WASHINGTON, D.C. -- Gallup's Economic Confidence Index averaged -17 in March, essentially the same as the -16 measured in January and February.
The index increased to -7 in May 2013, but then slowly declined. The average plummeted sharply to -35 in October amid the federal government shutdown, but gradually improved toward the end of 2013. Confidence has held steady since the beginning of 2014.
The March results are based on Gallup Daily tracking interviews with more than 15,000 U.S. adults. Gallup has been tracking Americans' confidence in the economy daily since 2008. In that time, the monthly index score has ranged from last May's high of -7 to a low of -60 in October 2008 during the economic recession.
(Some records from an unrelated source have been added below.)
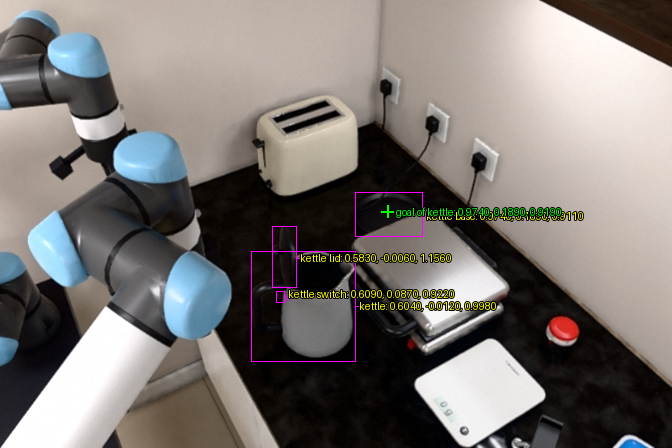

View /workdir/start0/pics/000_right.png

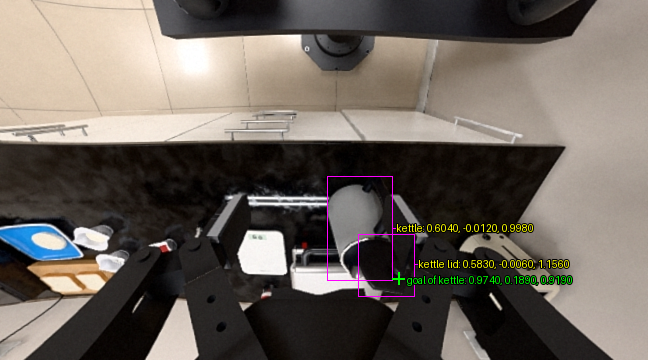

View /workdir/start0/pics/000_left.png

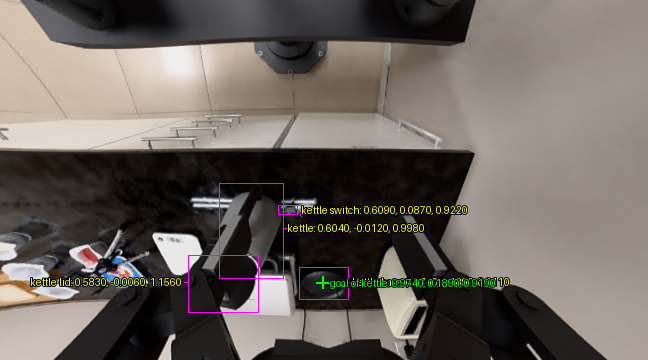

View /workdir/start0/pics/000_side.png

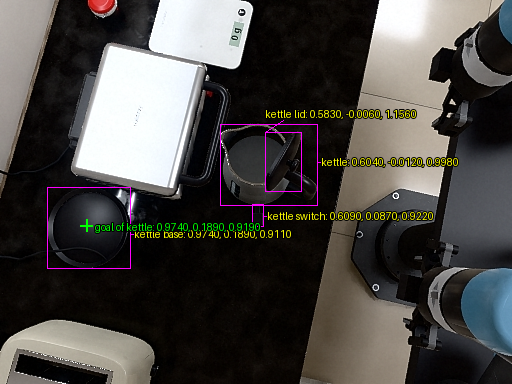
The Gallup Economic Confidence Index is the average of two components: Americans' views on the current economic situation and their perceptions of whether the economy is getting better or worse. The theoretical high is 100, if all Americans were to say the economy is "excellent" or "good" and that it is getting better; the theoretical low is -100, if all Americans were to say the economy is "poor" and getting worse.
In March, 19% of Americans rated the economy as excellent or good, while 36% rated it as poor, for a current conditions score of -17, up slightly from last month's -18. Meanwhile, 39% of Americans said the economy is getting better, while 56% said it is getting worse, for an economic outlook score of -17, slightly more negative than the -15 found in February.
Upper-Income Americans Still More Confident Than Those Who Make Less
Americans who make $90,000 or more in annual household income tend to have more confidence in the economy than those who make less. Upper-income Americans had an index score of -7 in March, while middle- and lower-income Americans had an index score of -19.
Upper-income Americans had a positive index score in May through July of 2013, and almost crossed that threshold again at the start of 2014. However, their score has dropped each month since January, while middle- and lower-income Americans have had a lower, but steadier, score.
Younger Americans More Confident in the Economy Than Older Americans
Younger Americans, those aged 18 to 29, are consistently more confident in the economy than older Americans. The index score among 18- to 29-year-olds averaged -3 in March , compared with the -14 found for Americans aged 30 to 49, -23 for 50- to 64-year-olds, and -28 for Americans 65 and older.
Younger Americans are significantly more likely to be Democratic than older Americans, who are more likely to be Republican. Democrats overall have had a consistently more positive view of the economy since Barack Obama became president. These age differences reflect at least in part the powerful effect of politics on economic confidence.
Americans continue to be more negative than positive about the economy, and their level of confidence has not changed much in 2014 after the post-shutdown recovery in economic confidence in November and December. Still, Americans are more confident in the economy on a relative basis than at most other times since 2008.
As has been the case for the past couple of years, Americans' confidence reflects various mixed signals about the health of the overall economy. There are positive signs such as declining unemployment, growing GDP, and a recovering housing market. But some negative signs remain, such as relatively limited economic growth and an unemployment rate still higher than it was before the recession. Americans may need to see more consistently positive news before they are ready to give the economy a positive review overall.
Gallup.com reports results from these indexes in daily, weekly, and monthly averages and in Gallup.com stories. Complete trend data are always available to view and export in the following charts:
Daily: Employment, Economic Confidence, Job Creation, Consumer Spending
Weekly: Employment, Economic Confidence, Job Creation, Consumer Spending
Read more about Gallup's economic measures.
View our economic release schedule.
Results for this Gallup poll are based on telephone interviews conducted March 1-31, 2014, on the Gallup Daily tracking survey, with a random sample of 15,166 adults, aged 18 and older, living in all 50 U.S. states and the District of Columbia.
For results based on the total sample of national adults, the margin of sampling error is ±1 percentage point at the 95% confidence level.
Interviews are conducted with respondents on landline telephones and cellular phones, with interviews conducted in Spanish for respondents who are primarily Spanish-speaking. Each sample of national adults includes a minimum quota of 50% cellphone respondents and 50% landline respondents, with additional minimum quotas by time zone within region. Landline and cellular telephone numbers are selected using random-digit-dial methods. Landline respondents are chosen at random within each household on the basis of which member had the most recent birthday.
Samples are weighted to correct for unequal selection probability, nonresponse, and double coverage of landline and cell users in the two sampling frames. They are also weighted to match the national demographics of gender, age, race, Hispanic ethnicity, education, region, population density, and phone status (cellphone only/landline only/both, and cellphone mostly). Demographic weighting targets are based on the most recent Current Population Survey figures for the aged 18 and older U.S. population. Phone status targets are based on the most recent National Health Interview Survey. Population density targets are based on the most recent U.S. census. All reported margins of sampling error include the computed design effects for weighting.
In addition to sampling error, question wording and practical difficulties in conducting surveys can introduce error or bias into the findings of public opinion polls.